ITEM 5. OTHER INFORMATION.
AMENDMENTS TO THE ARTICLES OF INCORPORATION AND
ISSUANCE OF SERIES C CONVERTIBLE PREFERRED STOCK
GENERAL
In June of 1999, the Company began discussions regarding the need to
raise additional capital to meet its expansion plans. These plans included the
Company's expected expansion into the State of Georgia and possibly the States
of North Carolina and South Carolina as indicated in the Company's 1999 Annual
Report to the Shareholders. The Company's first sales location Georgia opened in
Augusta, Georgia in late July. The Company's first sales location in Atlanta,
Georgia opened at North Dekalb Mall on August 5, 1999 a little over a month
later than predicted in the 1999 Annual Report. The Company expects to open
several more sales locations in Atlanta, Georgia during the remainder of August
and September.
In order to raise the capital needed for its expansion, the Company
decided to seek a line of credit from a commercial bank and issue shares of its
Series C Convertible Preferred Stock ("Series C Preferred Stock"), none of which
had then been issued. Under the Amended and Restated Articles of Incorporation
filed December 1, 1998, the Series C Convertible Preferred Stock had most all of
the same rights as the Series A Preferred Stock and the Series B Preferred
Stock, including, but not limited to, a 7.5% dividend, a five year mandatory
redemption right and the right to convert each share of Series C Preferred Stock
into 4,166 shares of the Company's common stock. The major difference is that
the Series C Preferred Stock was inferior to the Series A Preferred Stock and
the Series B Preferred Stock with respect to liquidation rights.
THIRD AMENDMENT TO AMENDED AND RESTATED ARTICLES OF INCORPORATION
Before issuing any Series C Preferred Stock, the Company first adopted
the Third Amendment which, as stated above, amended the Company's Articles of
Incorporation with respect to the Series C Preferred stock as follows: (i) to
amend the dividend rate from 7.5% per annum to that certain percentage per annum
as later determined by the resolution of the Board of Directors at the time of
issuance but not to exceed 7.5% and (ii) to eliminate the five year mandatory
redemption provision. The reason for eliminating the five year mandatory
redemption was to allow the proceeds of the Series C Preferred Stock to be
reflected as pure equity on the Company's balance sheet. The five year
redemption provision creates a debt-like quality which has required that the
proceeds of the Series A Preferred Stock and Series B Preferred Stock be
reported on the Company's balance sheet in its own category between debt and
equity rather than simply as equity. See the Company's Balance Sheet as of June
30, 1999 in Part I, Item 1 of this Form 10-QSB.

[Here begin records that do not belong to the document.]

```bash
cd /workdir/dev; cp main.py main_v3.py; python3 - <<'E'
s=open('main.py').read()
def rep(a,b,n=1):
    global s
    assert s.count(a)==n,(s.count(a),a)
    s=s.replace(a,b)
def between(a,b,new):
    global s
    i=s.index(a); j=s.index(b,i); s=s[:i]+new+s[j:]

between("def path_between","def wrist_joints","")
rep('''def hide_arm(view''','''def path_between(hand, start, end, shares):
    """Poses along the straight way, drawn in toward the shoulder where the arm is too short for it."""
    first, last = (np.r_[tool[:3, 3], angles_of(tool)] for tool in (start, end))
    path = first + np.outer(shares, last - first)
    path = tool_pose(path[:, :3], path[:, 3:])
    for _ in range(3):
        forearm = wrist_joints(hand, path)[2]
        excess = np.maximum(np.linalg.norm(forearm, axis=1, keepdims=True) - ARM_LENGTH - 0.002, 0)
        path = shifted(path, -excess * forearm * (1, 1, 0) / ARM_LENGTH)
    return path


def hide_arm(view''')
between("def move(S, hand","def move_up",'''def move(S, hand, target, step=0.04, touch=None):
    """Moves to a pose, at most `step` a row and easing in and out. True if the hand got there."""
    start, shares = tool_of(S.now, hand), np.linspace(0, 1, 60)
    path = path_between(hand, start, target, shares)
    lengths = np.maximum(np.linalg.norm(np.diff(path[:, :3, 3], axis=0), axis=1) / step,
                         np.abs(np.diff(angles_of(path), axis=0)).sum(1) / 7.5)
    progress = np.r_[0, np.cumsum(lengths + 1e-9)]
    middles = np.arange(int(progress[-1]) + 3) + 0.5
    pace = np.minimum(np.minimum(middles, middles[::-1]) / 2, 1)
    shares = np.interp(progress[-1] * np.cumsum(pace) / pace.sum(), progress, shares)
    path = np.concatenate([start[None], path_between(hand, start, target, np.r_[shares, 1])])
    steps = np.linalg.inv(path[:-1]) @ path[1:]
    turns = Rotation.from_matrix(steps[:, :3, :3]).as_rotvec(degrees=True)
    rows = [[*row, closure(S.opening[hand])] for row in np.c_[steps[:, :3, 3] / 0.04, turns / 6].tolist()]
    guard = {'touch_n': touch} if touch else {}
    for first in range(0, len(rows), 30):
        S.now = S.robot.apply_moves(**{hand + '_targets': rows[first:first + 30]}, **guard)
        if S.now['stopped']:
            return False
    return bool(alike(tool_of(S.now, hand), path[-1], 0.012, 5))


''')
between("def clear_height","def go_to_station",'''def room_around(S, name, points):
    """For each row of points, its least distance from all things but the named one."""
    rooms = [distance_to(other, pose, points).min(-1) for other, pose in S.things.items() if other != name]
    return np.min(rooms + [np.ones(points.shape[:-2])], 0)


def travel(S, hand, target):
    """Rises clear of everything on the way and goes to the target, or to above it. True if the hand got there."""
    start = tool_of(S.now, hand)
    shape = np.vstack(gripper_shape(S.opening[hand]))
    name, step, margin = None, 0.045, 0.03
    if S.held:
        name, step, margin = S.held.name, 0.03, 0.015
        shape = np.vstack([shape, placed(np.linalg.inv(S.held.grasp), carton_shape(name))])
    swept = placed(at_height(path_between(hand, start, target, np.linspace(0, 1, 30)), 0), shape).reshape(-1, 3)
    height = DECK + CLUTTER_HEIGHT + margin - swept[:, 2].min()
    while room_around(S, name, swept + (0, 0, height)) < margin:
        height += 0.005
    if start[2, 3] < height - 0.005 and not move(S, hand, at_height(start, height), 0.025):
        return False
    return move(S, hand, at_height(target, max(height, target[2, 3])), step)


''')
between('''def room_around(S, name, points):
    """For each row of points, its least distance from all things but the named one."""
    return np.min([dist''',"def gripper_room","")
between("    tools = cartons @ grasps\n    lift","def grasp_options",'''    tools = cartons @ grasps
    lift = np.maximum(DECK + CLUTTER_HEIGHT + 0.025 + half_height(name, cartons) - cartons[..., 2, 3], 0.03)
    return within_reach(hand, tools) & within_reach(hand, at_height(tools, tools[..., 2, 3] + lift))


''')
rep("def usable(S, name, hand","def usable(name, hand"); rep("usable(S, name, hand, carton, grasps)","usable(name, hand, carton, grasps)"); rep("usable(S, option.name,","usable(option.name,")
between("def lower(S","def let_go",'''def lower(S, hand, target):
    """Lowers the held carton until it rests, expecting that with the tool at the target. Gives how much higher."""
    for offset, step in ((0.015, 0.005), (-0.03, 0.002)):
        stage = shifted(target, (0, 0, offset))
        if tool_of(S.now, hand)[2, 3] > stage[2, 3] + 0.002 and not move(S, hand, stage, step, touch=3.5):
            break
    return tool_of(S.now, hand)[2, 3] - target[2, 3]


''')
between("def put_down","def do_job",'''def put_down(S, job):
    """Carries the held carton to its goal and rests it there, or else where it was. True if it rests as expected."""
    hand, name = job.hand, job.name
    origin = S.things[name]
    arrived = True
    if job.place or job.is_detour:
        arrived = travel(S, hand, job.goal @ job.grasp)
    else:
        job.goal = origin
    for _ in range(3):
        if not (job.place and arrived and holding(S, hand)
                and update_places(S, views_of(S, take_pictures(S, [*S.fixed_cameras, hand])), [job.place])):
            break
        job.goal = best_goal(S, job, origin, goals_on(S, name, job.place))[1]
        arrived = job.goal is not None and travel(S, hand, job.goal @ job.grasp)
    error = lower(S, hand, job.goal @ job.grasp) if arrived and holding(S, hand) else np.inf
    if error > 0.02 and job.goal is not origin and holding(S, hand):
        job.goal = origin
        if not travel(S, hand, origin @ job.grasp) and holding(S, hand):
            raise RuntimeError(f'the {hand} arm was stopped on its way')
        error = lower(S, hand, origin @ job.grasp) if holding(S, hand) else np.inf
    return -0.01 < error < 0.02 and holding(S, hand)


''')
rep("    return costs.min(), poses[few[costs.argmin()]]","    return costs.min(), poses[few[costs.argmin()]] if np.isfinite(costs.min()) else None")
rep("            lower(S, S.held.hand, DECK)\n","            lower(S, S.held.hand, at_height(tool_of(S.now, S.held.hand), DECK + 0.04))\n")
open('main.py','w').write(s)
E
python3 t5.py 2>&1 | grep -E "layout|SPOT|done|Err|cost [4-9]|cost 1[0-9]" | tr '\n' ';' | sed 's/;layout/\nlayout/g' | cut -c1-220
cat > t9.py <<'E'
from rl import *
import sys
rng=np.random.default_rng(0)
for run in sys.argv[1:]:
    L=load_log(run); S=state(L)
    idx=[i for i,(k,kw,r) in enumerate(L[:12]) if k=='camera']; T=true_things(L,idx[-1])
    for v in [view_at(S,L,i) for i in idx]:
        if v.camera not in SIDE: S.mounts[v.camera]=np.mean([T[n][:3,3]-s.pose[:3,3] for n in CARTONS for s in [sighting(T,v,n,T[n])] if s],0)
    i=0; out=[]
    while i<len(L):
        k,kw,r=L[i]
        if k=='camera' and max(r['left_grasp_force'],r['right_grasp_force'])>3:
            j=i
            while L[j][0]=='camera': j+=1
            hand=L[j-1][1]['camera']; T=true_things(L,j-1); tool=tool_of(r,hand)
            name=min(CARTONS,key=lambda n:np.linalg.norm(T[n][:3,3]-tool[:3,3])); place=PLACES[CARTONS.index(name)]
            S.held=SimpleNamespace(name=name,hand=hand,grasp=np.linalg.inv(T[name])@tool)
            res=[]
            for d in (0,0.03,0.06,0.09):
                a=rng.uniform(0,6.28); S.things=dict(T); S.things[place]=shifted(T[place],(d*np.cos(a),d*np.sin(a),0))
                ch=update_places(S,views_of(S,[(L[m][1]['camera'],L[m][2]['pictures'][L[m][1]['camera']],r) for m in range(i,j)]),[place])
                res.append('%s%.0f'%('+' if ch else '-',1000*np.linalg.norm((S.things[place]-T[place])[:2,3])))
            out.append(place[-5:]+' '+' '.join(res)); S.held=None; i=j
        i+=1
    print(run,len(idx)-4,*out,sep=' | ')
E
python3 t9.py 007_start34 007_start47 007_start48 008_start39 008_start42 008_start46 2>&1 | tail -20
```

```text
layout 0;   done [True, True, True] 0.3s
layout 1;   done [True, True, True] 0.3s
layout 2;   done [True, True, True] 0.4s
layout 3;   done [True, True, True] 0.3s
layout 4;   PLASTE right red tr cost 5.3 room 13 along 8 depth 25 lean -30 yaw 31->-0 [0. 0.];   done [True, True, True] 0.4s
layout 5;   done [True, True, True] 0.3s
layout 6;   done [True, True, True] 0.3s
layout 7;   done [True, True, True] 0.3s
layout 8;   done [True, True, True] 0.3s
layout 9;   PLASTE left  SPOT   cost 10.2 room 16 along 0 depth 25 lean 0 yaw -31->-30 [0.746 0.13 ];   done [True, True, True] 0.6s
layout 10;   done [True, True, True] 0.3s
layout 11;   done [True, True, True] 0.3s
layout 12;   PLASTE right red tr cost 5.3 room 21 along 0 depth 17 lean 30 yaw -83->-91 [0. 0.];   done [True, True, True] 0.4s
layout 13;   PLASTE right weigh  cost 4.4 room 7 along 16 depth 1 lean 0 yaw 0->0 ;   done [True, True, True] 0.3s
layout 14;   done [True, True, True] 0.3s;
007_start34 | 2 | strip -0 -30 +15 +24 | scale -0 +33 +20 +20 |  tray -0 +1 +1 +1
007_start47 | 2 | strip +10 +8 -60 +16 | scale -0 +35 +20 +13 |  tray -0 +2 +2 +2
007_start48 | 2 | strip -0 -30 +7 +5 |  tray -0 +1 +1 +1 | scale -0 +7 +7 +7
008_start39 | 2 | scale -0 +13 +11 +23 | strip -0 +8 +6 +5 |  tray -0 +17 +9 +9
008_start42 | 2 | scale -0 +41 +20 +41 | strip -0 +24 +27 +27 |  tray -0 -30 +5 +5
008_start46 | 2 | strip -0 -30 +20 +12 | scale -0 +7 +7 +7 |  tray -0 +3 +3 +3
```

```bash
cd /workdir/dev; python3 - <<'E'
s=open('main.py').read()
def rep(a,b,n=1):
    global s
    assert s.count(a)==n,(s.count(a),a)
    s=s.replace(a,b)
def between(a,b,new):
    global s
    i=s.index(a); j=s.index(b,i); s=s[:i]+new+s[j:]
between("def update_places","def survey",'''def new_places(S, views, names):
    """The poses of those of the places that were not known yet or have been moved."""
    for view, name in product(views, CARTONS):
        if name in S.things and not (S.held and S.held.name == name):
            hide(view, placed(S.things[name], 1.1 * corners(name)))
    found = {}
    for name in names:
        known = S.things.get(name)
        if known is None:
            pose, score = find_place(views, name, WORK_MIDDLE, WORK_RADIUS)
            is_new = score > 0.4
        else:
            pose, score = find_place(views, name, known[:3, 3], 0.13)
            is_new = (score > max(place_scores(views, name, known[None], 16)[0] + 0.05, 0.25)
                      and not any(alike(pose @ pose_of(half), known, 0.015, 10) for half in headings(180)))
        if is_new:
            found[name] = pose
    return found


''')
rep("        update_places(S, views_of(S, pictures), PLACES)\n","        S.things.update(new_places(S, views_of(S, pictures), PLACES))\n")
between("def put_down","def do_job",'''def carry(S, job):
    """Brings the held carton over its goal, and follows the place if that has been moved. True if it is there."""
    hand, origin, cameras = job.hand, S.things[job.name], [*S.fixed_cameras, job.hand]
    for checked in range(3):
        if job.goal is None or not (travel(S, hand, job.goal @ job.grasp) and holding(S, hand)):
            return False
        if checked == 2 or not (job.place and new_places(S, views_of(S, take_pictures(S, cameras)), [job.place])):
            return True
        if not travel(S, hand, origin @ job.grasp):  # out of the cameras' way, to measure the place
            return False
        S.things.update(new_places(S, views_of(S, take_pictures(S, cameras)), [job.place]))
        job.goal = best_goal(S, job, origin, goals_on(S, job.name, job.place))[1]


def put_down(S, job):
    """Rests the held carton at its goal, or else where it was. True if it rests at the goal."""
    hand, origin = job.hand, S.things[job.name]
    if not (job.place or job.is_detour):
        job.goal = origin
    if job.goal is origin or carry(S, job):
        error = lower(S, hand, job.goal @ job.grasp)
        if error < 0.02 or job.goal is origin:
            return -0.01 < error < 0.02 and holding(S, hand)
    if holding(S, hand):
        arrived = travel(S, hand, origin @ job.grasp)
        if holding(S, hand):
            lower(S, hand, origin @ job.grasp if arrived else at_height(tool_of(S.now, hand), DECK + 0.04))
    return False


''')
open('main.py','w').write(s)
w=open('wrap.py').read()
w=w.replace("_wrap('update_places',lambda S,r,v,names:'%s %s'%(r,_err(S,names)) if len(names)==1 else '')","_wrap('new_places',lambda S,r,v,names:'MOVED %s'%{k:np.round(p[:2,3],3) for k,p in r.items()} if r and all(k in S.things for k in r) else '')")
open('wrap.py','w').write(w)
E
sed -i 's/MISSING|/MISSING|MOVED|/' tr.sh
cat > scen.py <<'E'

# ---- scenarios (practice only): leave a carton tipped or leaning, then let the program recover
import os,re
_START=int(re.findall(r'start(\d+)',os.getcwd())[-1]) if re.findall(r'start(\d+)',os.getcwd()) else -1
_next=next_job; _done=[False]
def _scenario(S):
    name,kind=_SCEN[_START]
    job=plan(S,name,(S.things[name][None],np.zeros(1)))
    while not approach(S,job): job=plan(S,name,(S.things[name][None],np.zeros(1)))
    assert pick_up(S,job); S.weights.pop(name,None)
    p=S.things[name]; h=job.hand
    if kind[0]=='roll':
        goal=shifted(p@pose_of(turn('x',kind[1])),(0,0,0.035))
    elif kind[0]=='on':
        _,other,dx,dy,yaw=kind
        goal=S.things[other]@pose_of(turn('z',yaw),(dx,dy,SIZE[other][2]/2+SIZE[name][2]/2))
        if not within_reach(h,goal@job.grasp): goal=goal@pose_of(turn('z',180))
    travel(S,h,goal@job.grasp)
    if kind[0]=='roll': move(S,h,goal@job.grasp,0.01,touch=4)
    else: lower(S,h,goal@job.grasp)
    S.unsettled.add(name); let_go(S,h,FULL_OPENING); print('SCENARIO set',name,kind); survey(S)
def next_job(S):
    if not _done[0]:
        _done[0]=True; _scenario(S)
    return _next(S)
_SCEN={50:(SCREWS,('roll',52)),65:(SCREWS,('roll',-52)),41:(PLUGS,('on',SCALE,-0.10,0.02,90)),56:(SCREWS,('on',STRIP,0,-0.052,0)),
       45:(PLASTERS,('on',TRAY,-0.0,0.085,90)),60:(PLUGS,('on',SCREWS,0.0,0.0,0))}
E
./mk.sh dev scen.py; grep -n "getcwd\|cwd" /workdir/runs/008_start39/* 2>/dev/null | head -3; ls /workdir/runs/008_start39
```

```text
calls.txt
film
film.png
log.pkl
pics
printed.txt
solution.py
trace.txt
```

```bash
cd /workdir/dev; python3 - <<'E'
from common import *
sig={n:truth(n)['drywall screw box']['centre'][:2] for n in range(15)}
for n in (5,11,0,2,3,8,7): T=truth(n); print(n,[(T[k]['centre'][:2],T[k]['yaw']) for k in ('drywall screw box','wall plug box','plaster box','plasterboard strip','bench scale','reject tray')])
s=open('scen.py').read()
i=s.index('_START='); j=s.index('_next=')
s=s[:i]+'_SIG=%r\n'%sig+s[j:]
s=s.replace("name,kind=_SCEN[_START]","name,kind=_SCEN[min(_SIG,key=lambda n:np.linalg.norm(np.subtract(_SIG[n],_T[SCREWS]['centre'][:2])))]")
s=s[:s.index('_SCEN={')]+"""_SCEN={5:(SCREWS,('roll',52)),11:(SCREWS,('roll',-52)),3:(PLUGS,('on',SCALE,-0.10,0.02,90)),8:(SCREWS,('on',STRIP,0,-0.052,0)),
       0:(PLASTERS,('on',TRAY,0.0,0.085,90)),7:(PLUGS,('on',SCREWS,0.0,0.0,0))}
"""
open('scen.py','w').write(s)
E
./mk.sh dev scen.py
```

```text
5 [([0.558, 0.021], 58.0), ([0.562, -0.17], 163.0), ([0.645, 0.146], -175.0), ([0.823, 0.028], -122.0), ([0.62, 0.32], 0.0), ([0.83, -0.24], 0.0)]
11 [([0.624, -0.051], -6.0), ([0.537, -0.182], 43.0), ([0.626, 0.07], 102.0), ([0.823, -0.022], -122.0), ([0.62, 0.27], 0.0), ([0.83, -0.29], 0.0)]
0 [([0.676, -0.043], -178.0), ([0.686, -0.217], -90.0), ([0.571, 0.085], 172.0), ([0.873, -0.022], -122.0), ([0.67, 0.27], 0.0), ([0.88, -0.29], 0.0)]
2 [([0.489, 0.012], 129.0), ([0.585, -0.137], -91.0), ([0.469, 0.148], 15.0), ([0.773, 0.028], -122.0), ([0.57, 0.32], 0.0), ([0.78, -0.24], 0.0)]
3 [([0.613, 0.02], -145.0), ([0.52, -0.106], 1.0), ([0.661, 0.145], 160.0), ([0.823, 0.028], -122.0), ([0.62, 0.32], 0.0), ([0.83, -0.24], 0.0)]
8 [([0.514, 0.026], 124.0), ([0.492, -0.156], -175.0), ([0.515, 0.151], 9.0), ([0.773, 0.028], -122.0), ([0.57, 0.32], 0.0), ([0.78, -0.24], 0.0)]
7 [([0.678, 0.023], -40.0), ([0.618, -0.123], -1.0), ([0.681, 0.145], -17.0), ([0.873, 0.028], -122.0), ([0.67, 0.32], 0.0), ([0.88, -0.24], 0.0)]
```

As reported above in Item 4 of this Form 10-QSB, the Company's
shareholders adopted the Third Amendment by the unanimous consent of the holders
of the Company's common stock (and the subsequent ratification by the holders of
Series A Preferred Stock and the Series B Preferred Stock) during the quarter
ended June 30, 1999.
See the Third Amendment To Amended And Restated Articles of
Incorporation attached hereto as Exhibit 3.2.
15
<PAGE> 16
FOURTH AMENDMENT TO AMENDED AND RESTATED ARTICLES OF INCORPORATION
Subsequent to the Third Amendment, the Company determined that it was
necessary to make further amendments to the Series C Preferred Stock as well as
make certain amendments to the Series A Preferred Stock and the Series B
Preferred Stock which were made in the Fourth Amendment To Amended And Restated
Articles of Incorporation ("Fourth Amendment") filed August 2, 1999 and became
effective August 11, 1999. The Fourth Amendment was adopted by the unanimous
consent of the holders of Series A Preferred Stock on July 28, 1999, the
unanimous consent of the holders of Series B Preferred Stock on the July 27,
1999 and the unanimous consent of the holders of common stock on July 27, 1999.
In connection with the consent by the holders of the Company's common stock, the
Company delivered to each holder of the Company's common stock a definitive
Information Statement filed with the Commission on July 22, 1999 after the
filing of a preliminary Information Statement on June 29, 1999, amended on July
12, 1999.
First, the Company decided that rather than adjust the per share
offering price of each share of Series C Preferred Stock, the Company wanted to
continue to sell the Series C Preferred Stock First at a per share price of
$25,000. Therefore, in order to price the conversion rate in accordance with the
market, the Fourth Amendment amended the conversion rights of the Series C
Preferred Stock from 4,166 shares of the Company's common stock to such number
of shares of the Company's common stock to be later determined by resolution of
the Board of Directors. Second, in order to more effectively market the Series C
Preferred Stock, the Fourth Amendment improved the liquidation rights with
respect to the Series C Preferred Stock such that each of the holders of Series
B Preferred Stock and Series C Preferred Stock have equal liquidation rights or
receive distributions in the event of a liquidation ratably without preference
rather than the Series B Preferred Stock having priority over the Series C
Preferred Stock.
The Fourth Amendment further amended certain of the voting rights of
the Series A Preferred Stock and the Series B Preferred Stock allowing
management more flexibility consistent with that of a typical public company.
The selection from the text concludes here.